For anyone unfamiliar with the Juggernauts, any description is likely to sound
strange.
Cole Porter’s “Let’s Misbehave” begins with a tasteful washboard pushing a swing
vocal; this moves into a slightly wandering slide whistle solo of the melody;
other voices gradually emerge beneath the vocal, and the song ends with a jazz
guitar solo. The effect is usually not zany enough to evoke memories of the
Hoosier Hotshots, and is far smoother than classic jug band music. Perhaps the
best comparison, still not apt, is the Red Clay Ramblers gone jug band.
This said, several tracks (“Whoa Babe”, “Get With It”, “My Window Faces the
South” etc.) are simply good swing covers.
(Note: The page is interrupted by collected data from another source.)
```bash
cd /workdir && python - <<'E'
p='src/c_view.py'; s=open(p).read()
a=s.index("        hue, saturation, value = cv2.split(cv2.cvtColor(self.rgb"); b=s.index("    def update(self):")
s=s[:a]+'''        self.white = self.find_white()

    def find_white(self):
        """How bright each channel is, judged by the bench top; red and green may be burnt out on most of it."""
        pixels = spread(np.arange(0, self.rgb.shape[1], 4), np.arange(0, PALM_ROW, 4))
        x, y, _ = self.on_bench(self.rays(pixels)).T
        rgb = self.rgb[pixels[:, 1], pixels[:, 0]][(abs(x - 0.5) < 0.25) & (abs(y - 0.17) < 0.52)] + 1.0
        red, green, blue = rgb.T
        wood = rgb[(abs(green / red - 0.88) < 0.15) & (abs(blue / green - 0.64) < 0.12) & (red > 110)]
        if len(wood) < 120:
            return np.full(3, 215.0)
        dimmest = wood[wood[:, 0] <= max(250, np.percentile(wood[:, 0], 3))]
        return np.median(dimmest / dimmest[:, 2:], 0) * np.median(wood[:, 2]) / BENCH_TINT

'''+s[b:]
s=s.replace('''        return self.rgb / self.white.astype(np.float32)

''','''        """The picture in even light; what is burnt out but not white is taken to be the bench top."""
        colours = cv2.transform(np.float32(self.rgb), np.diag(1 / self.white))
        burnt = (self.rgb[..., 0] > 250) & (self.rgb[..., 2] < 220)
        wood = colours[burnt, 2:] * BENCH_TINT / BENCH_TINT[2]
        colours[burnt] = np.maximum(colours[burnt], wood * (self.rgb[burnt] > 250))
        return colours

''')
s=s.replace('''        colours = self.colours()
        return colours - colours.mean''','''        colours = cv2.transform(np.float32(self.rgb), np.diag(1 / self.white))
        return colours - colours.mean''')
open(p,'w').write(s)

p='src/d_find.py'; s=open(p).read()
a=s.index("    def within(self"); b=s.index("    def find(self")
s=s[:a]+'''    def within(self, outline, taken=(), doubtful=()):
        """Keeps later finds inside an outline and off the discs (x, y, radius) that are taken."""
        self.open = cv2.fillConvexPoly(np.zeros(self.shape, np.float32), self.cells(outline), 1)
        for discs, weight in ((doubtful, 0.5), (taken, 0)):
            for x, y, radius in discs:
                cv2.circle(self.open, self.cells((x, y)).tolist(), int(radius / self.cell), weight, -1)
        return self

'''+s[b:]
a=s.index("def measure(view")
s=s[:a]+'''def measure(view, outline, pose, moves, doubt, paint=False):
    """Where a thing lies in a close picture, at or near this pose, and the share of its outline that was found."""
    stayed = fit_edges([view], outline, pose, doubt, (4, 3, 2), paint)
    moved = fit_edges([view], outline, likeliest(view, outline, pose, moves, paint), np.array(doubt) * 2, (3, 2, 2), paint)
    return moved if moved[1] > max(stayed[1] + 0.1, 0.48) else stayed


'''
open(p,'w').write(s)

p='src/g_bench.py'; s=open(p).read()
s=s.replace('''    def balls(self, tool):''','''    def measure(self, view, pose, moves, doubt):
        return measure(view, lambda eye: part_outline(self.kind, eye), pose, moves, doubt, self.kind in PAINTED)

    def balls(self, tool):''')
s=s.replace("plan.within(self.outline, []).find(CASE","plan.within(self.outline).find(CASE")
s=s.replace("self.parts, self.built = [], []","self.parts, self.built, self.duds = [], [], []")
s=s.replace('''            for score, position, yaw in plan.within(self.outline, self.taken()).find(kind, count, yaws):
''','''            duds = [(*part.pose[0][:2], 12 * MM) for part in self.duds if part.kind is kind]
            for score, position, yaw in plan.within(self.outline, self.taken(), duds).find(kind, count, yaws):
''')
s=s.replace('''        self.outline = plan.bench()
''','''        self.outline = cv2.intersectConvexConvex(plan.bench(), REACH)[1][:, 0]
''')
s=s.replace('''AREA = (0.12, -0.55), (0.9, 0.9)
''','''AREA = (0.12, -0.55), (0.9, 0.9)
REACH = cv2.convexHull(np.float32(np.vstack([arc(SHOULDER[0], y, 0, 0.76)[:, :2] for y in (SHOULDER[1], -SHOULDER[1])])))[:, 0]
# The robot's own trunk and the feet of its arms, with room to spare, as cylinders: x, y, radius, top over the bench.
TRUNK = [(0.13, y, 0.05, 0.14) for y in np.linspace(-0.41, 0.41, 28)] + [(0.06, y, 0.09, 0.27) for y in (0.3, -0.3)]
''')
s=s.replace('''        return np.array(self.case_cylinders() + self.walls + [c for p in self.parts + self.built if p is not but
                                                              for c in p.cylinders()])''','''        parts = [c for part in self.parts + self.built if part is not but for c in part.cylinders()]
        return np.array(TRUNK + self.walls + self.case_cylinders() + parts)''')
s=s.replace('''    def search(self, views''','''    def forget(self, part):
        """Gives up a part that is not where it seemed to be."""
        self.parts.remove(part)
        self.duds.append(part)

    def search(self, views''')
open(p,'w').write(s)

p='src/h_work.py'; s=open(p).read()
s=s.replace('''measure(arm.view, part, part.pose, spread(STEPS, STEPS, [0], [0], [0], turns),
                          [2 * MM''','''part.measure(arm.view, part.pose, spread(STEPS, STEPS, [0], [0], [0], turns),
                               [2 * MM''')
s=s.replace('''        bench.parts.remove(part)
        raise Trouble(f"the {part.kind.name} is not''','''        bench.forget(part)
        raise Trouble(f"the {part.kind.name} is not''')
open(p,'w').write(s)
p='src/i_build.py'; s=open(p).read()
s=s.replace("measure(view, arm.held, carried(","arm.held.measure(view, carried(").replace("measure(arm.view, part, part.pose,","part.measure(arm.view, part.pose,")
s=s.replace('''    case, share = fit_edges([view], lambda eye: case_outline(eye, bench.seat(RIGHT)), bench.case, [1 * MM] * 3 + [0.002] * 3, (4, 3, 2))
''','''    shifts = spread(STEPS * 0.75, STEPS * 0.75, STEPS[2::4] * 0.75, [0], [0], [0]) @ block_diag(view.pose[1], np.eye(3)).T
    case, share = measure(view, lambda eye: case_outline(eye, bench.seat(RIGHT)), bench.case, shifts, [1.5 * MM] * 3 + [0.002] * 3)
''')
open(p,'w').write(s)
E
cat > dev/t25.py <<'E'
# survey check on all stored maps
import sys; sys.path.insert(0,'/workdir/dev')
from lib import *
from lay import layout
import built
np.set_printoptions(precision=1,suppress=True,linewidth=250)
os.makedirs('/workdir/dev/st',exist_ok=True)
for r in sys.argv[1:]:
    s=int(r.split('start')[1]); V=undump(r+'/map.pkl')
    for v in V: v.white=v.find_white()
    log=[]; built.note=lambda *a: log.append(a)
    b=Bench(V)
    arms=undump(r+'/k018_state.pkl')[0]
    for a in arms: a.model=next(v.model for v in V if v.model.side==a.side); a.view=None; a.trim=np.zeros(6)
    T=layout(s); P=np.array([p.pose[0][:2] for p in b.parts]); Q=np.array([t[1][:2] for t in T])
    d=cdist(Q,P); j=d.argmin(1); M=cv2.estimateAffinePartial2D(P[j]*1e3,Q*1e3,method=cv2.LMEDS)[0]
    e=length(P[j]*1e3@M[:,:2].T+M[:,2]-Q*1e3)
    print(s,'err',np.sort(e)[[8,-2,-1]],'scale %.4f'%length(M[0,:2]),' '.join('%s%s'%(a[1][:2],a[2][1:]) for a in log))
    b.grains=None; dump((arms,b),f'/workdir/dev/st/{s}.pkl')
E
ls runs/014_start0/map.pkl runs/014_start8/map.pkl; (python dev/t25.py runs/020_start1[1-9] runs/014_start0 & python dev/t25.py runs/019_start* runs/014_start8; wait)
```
But it’s hard to imagine any other
band doing Khachaturian’s “Sabre Dance” in a version featuring slightly out of
tune, nose-thumbing percussion, and a voice periodically interjecting “lookadat,
lookadat, lookadat!”
The band swings furthest out on the Ikey Robinson “My Four Reasons”. Plectrum
banjo, and percussion power this energetic version, with interjections by jug,
kazoo, scat singing, bird whistles, train whistle, and god knows what else. Here
and on other tracks, Roscoe Goose provides wonderful jug; here, a mile-a-minute.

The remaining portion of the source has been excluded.